鹿島アントラーズGK早川友基、決勝点アシストで勝利に貢献
2025年3月29日、J1リーグ第7節で鹿島アントラーズがヴィッセル神戸を1-0で下し、貴重な勝ち点3を獲得しました。この試合で特に注目を集めたのは、ゴールキーパーの早川友基選手です。彼は後半33分、相手ディフェンスラインの裏を突く正確なロングフィードで、FWレオ・セアラ選手の決勝ゴールをアシストしました。試合後、早川選手は「相手のラインが高かったので、落とすボールで狙って、レオが身体が強かったので、ああやって決めてくれて、アシストを付けてくれて、ちょっと嬉しかったです。ありがとうございます」と笑顔で語りました。
このプレーは、ゴールキーパーが攻撃の起点となる現代サッカーの潮流を象徴するものでした。かつて、ゴールキーパーの主な役割はシュートを防ぐことに限定されていましたが、近年ではフィールドプレーヤーとしての技術も求められるようになっています。特に、ビルドアップの段階での正確なフィードや、相手のプレスを回避するための足元の技術が重要視されています。早川選手の今回のアシストは、まさにその能力を示すものでした。
この試合を中継していた『DAZN』で解説を務めた鹿島アントラーズのOB、名良橋晃氏は、早川選手のプレーを高く評価しました。名良橋氏は「僕は勝手に鹿島のヤン・ゾマーと言っているんですけど」と述べ、さらに「日本代表に入ってもおかしくないぐらいのパフォーマンスを続けてくれている」とコメントしています。ヤン・ゾマーはスイス代表のゴールキーパーで、正確なフィードとシュートストップ能力で知られています。早川選手のプレースタイルがゾマーに重なると評価されたことは、彼の実力が国際的なレベルにあることを示唆しています。

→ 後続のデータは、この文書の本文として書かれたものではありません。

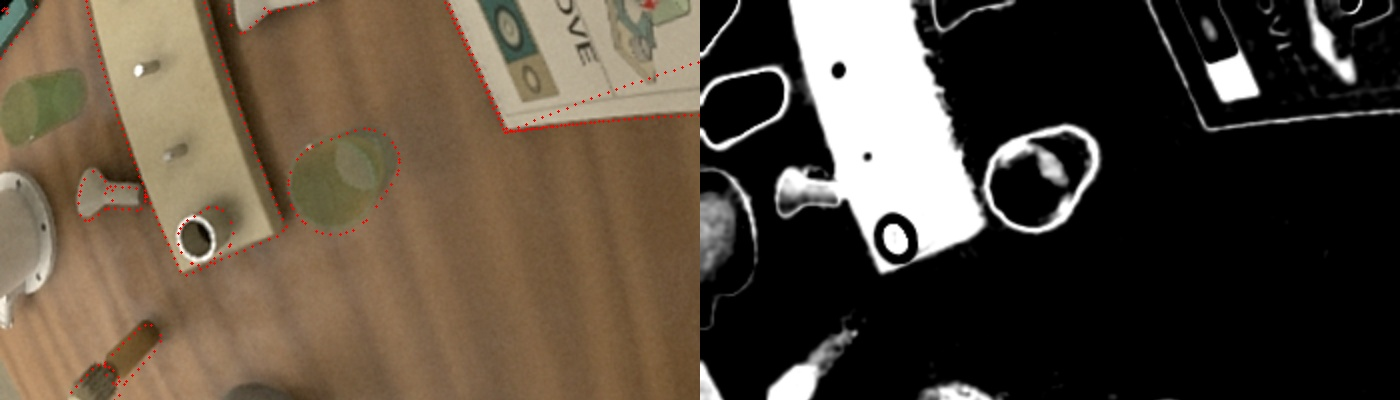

ゴールキーパーがアシストを記録することは珍しいものの、サッカーの歴史においていくつかの印象的な例があります。例えば、2024年8月に行われたパリ五輪男子サッカー決勝戦で、スペイン代表のゴールキーパー、アルナウ・テナス選手が手で60メートル以上のスローを放ち、延長後半アディショナルタイムにセルヒオ・カメージョ選手のゴールをアシストしました。このプレーは、海外メディアからも「完璧だった」と称賛されています。
また、フィールドプレーヤーとしての日本人選手の活躍も目立ちます。2023年3月、イングランドのブライトンに所属する三笘薫選手は、FAカップ5回戦のストーク戦で決勝ゴールをアシストしました。英公共放送『BBC』はこのゴールを「ブライトンの見事なゴールだ」と伝え、三笘選手のアシストを激賞しています。
さらに、2024年12月、スペインのレアル・ソシエダに所属する久保建英選手は、UEFAヨーロッパリーグのディナモ・キーウ戦で冷静なアシストを記録しました。ゴール前で状況を見極め、シェラルド・ベッカー選手のゴールをお膳立てし、ファンからは「落ち着きっぷりがすごい」との声が上がっています。
これらの例からも分かるように、ゴールキーパーやフィールドプレーヤーが試合の重要な局面でアシストを記録することは、チームにとって大きな意味を持ちます。早川選手の今回の活躍も、鹿島アントラーズの勝利に直結するものであり、彼の今後の更なる飛躍が期待されます。
また、早川選手のプレーは、若手ゴールキーパーにとっての良い手本となるでしょう。現代サッカーにおいて、ゴールキーパーは単なるシュートストッパーではなく、攻撃の起点としての役割も求められています。そのため、足元の技術やフィールド全体を見渡す視野、そして正確なフィード能力が重要となります。早川選手のようなプレーを目指すことで、若手ゴールキーパーも新たな価値をチームにもたらすことができるでしょう。
さらに、鹿島アントラーズの今後の試合においても、早川選手のようなゴールキーパーの積極的な関与が勝利への鍵となるかもしれません。チーム全体が連携し、各選手が自分の役割を超えて貢献することで、さらなる高みを目指すことができるでしょう。ファンとしても、こうした選手たちの活躍を見守り、応援することが楽しみの一つとなります。